Helio Fernandes
Não sei há quantos anos escrevo sobre Berlusconi, e sempre chamando-o de corrupto, o maior não só da Itália, mas do mundo. Fez fortuna de todas as formas. Possível e impossível.
No Parlamentarismo, lógico, pluripartidário, ficou longe da política durante algum tempo, até que se convenceu: da mesma forma como comprava empresas, podia comprar parlamentares, e se eleger Primeiro-Ministro.
Antes já havia comprado todos os canais particulares de televisão, ficou absoluto. Eleito Primeiro-Ministro (perdão, tendo comprado o cargo), assumiu também, subrepticiamente, que palavra, o controle dos três canais estatais.
De 2001 a 2003, resolveu fazer o que chamou de “limpeza jornalística”, demitiu, nos canais estatais, todos os que se opunham a ele. Aconteceu o que era presumível: um dos baluartes do capitalismo, que é o emprego, jogou amigos contra amigos, correligionários contra correligionários. E os que resistiram, humilhados, abandonados, ridicularizados. E desempregados.
A crise não passou dos subterrâneos políticos e principalmente parlamentares e jornalísticos. Já vinha de longe, a Itália sempre ocupou posição de “destaque” nesse ranking melancólico que conhecemos muito bem. Só que por mais surpreendente que possa parecer, a corrupção na Itália sempre foi maior, bem maior do que no Brasil.

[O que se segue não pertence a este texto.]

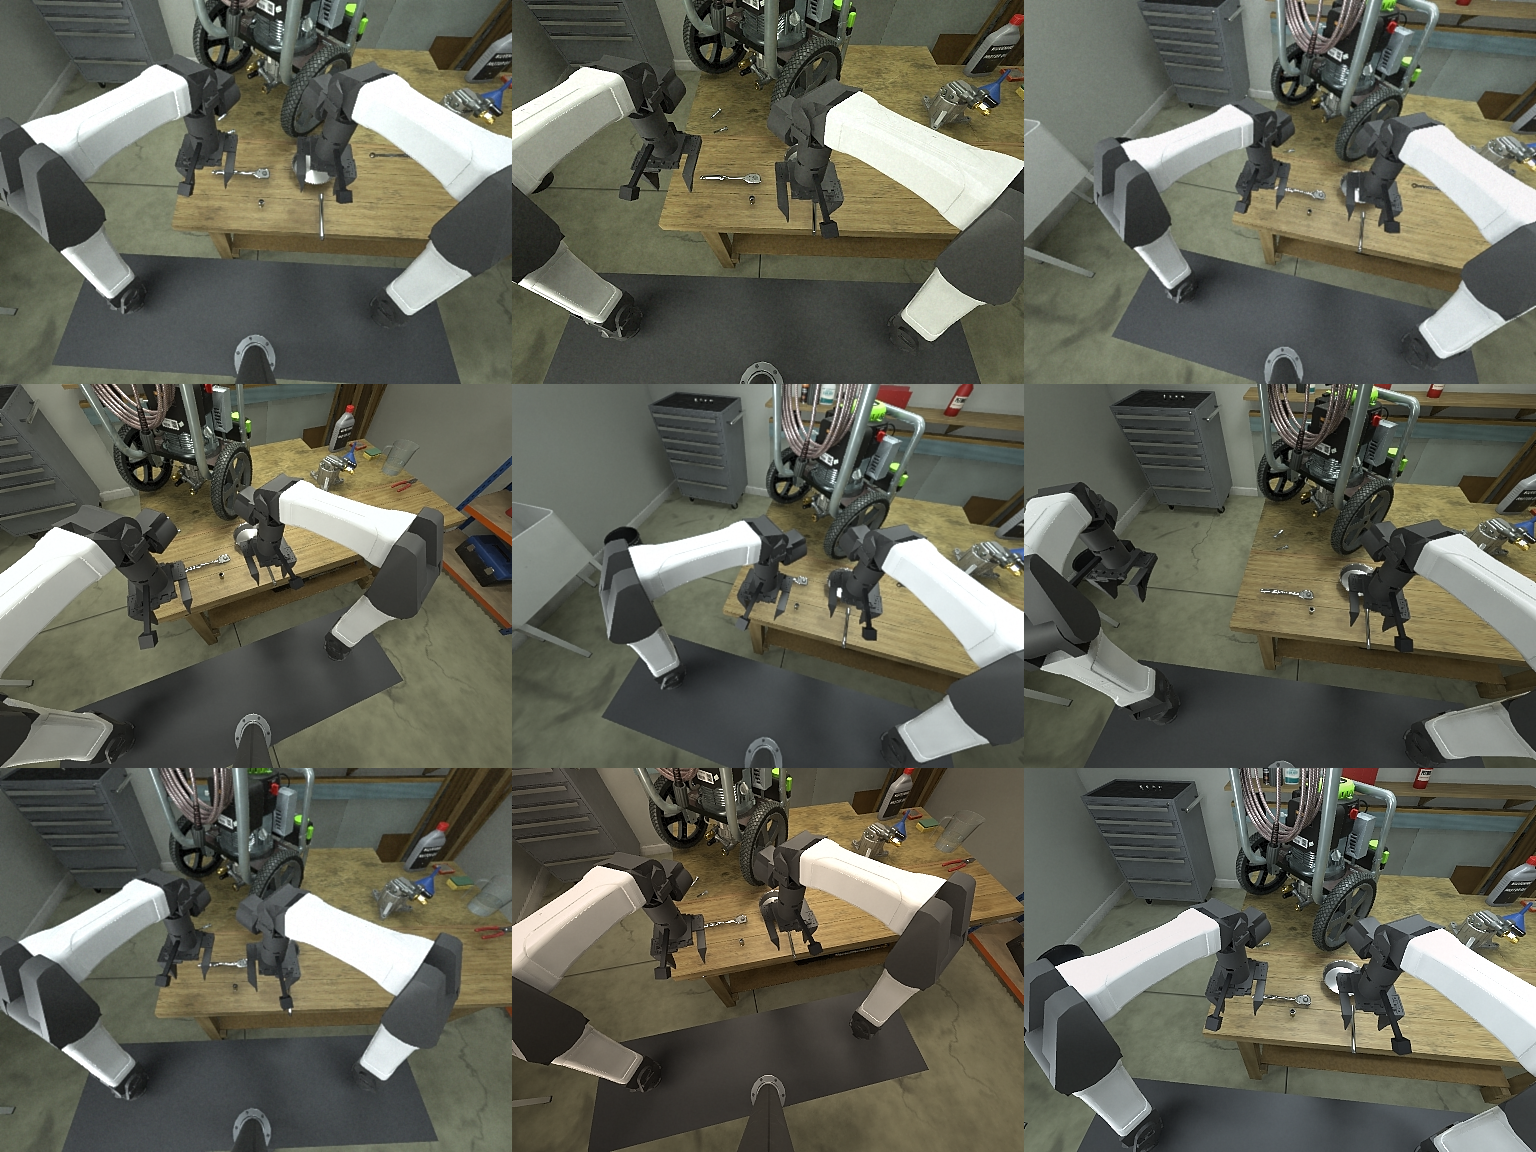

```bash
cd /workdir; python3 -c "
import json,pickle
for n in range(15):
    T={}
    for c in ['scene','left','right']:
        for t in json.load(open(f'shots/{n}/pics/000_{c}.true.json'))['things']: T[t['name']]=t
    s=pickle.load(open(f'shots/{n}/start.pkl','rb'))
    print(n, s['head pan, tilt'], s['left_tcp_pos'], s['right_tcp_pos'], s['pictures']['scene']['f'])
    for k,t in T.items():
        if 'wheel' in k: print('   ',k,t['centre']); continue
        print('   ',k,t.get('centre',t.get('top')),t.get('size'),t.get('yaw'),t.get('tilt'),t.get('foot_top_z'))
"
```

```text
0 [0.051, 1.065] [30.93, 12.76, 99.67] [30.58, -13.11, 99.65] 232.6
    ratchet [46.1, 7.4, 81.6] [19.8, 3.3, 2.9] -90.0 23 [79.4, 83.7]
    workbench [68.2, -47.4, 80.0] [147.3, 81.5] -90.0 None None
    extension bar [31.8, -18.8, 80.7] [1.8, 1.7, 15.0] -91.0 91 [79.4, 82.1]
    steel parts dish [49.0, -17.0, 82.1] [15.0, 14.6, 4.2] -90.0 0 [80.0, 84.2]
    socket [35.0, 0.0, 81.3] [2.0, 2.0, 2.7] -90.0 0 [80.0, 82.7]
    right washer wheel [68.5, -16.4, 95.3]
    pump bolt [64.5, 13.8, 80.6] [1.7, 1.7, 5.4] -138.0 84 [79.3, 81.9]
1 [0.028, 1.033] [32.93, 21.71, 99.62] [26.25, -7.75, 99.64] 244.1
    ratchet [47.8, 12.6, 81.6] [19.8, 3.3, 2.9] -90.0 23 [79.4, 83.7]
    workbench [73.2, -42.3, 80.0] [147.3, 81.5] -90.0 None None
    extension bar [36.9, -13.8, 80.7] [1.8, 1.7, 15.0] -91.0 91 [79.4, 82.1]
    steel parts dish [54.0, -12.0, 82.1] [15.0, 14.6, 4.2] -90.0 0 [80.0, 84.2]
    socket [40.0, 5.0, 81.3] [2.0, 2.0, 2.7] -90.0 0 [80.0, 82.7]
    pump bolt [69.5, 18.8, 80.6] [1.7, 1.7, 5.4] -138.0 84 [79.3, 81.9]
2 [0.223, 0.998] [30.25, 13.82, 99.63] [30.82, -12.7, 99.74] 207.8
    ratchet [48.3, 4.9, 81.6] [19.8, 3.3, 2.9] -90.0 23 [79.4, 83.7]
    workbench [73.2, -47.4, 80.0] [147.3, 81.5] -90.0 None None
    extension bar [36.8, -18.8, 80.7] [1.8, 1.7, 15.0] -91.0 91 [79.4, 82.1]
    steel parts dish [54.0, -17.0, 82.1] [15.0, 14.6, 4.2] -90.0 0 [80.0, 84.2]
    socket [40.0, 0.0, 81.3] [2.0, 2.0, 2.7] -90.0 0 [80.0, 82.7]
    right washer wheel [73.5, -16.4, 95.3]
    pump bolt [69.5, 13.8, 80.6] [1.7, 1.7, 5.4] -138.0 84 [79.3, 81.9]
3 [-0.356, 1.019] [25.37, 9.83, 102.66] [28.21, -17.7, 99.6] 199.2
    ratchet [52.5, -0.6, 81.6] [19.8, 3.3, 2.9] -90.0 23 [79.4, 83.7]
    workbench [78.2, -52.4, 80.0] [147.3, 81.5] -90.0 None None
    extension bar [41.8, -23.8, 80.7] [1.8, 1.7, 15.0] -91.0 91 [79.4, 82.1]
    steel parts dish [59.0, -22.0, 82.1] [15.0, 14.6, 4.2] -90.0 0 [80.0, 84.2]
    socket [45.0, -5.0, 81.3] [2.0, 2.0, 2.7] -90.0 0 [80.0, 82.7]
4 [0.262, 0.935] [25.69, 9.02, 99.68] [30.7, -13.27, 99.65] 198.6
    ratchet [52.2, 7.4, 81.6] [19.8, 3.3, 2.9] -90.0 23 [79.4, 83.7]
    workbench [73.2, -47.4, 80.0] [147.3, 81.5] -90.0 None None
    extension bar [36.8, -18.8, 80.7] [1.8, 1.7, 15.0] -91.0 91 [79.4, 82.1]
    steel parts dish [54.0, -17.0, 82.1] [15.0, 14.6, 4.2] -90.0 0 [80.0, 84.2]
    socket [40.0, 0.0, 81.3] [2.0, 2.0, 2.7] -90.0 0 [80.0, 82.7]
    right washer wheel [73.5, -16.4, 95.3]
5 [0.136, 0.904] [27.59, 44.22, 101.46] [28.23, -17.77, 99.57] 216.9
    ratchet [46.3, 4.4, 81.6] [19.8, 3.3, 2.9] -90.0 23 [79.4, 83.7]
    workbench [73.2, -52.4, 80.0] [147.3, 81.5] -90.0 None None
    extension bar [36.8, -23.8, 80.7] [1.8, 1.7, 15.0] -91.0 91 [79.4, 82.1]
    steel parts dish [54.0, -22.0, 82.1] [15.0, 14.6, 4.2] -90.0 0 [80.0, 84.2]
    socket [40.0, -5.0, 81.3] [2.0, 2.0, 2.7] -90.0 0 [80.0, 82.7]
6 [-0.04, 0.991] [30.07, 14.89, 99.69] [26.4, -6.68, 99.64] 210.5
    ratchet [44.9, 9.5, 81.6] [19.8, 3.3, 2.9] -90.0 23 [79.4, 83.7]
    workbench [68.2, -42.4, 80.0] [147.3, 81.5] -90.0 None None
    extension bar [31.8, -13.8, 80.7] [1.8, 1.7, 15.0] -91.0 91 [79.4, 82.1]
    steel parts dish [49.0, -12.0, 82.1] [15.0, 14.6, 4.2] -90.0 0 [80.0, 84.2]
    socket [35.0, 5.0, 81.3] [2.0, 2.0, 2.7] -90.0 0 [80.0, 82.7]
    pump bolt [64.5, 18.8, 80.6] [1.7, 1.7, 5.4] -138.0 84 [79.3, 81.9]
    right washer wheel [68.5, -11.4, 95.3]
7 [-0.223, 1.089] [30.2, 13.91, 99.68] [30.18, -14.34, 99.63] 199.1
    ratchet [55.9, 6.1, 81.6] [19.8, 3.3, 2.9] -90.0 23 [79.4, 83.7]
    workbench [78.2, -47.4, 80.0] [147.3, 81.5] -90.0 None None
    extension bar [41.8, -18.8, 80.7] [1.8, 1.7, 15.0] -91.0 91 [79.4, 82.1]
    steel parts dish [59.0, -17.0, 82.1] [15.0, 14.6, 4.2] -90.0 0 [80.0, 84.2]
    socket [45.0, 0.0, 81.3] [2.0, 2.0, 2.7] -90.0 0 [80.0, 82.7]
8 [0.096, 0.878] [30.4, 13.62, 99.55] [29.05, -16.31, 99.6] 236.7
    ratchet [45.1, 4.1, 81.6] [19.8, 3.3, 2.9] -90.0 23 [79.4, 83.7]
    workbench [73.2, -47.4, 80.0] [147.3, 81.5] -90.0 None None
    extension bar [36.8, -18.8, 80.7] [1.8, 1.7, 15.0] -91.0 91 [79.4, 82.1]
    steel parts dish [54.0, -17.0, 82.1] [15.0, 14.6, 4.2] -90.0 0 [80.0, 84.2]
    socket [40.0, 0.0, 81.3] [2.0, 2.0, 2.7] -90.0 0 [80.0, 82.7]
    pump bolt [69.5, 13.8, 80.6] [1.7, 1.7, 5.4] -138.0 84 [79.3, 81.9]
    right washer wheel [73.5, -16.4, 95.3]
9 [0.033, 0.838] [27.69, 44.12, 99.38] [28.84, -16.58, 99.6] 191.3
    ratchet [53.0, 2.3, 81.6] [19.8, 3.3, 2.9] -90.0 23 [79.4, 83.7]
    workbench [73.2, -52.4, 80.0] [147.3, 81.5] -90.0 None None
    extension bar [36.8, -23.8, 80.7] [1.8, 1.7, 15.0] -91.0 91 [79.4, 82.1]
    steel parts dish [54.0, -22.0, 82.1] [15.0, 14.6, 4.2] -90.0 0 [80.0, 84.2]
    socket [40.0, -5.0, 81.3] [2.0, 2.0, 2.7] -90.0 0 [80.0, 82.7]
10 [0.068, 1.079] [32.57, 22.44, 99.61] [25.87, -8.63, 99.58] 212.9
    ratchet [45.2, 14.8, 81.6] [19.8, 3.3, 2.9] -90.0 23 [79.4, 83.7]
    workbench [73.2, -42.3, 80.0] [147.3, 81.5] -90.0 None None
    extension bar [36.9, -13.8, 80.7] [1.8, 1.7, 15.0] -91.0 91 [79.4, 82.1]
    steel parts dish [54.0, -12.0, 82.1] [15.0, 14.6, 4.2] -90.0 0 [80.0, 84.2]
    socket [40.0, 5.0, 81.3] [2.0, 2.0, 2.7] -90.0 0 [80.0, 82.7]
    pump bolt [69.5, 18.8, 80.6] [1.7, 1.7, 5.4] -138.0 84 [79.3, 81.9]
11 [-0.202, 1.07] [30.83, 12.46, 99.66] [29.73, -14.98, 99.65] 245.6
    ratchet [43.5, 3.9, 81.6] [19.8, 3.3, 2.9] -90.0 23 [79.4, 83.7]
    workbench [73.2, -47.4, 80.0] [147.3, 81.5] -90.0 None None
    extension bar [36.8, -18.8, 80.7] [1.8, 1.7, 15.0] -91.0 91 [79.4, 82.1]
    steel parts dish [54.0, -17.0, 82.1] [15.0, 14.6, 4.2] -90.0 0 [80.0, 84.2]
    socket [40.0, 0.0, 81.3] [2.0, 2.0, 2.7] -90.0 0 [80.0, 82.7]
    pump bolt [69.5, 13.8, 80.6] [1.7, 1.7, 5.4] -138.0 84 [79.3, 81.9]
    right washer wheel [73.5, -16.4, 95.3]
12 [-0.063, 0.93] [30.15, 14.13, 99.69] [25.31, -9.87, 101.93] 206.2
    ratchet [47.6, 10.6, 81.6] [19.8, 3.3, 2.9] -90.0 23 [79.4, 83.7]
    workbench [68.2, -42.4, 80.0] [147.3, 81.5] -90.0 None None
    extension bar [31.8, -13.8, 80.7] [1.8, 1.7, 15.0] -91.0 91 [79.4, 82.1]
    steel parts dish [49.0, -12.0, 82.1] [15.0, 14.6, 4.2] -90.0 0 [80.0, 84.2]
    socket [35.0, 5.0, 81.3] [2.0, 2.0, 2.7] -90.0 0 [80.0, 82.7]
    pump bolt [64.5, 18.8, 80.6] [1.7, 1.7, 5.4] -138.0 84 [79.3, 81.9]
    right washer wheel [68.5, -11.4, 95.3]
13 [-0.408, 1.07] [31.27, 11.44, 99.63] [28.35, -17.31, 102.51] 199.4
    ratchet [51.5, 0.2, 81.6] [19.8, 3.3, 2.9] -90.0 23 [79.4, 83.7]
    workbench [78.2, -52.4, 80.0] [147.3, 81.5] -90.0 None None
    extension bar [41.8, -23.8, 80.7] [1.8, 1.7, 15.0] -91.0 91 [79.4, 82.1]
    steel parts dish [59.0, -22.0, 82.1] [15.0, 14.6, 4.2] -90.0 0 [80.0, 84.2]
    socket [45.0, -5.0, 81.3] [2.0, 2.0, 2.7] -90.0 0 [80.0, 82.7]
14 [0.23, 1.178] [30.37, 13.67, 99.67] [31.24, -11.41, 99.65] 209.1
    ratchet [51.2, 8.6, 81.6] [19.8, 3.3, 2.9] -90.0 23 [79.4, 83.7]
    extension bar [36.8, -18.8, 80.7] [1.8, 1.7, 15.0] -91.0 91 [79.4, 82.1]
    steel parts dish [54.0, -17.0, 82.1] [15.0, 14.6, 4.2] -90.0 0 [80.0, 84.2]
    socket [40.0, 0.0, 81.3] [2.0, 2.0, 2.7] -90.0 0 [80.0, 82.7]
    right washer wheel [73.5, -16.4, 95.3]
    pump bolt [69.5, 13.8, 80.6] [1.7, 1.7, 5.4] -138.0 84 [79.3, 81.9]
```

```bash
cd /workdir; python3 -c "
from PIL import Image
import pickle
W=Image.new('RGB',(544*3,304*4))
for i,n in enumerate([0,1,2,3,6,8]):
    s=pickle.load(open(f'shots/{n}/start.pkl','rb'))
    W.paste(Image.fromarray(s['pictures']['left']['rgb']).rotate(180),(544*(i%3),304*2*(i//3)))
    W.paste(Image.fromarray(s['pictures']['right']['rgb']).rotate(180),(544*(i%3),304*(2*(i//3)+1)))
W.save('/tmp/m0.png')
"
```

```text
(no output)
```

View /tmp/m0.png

Surgiu então a famosa “Operação Mãos Limpas”, comandada por juízes acima de qualquer suspeita. Foi antes de Berlusconi, mas “alimentando” o surgimento desse “berlusconismo”. (Como no excelente filme sobre Al Capone, feito em 1932, com o grande Paul Muni no papel principal. Se chamou “Al Capone, vergonha de uma nação”. Agora, bastava mudar o primeiro nome do personagem).
Nessa crise de 2001 a 2003, Berlusconi se fortaleceu. Como ninguém pode viver sem emprego, que é a grande alavanca do capitalismo, os líderes da resistência recebiam “solidariedade” de amigos da véspera, que diziam, aparentemente convictos: “Estamos com você”. Só que não estavam , não podiam estar sem serem condenados pela suposta omissão, pela não participação na resistência.
Como enfrentar o regime que se fortalecia com a corrupção? E Berlusconi, sem caráter, sem escrúpulos, sem convicções, cujo único Deus e Senhor era e é o dinheiro, atacou logo as fontes de empregos.
O que atingiu o alvo, em profundidade e com impacto. Como chegar em casa e dizer à mulher e filhos: “Perdi o emprego”. E explicar que lutava pela moralidade, dignidade, credibilidade, representatividade, palavras ou valores que não têm o menor trânsito nos supermercados?
Nesse período, alguns jornalistas resistentes e incorruptíveis, conseguiram fazer dois excelentes documentários, que não tinham mercado na Itália, não conseguiam ser exibidos em lugar algum. Até a BBC de Londres (que está acima de governos, lutou e venceu a ditatorialíssima Margaret Thatcher) não exibiu coisa alguma.
Só em 2005 quebraram a perseguição, mas Berlusconi já era Primeiro-Ministro. Controlava (comprava) tudo, as televisões particulares (dele) e as estatais (dominadas pelo “seu governo”), não deixou que saísse nada no país. Os documentários ficaram inéditos.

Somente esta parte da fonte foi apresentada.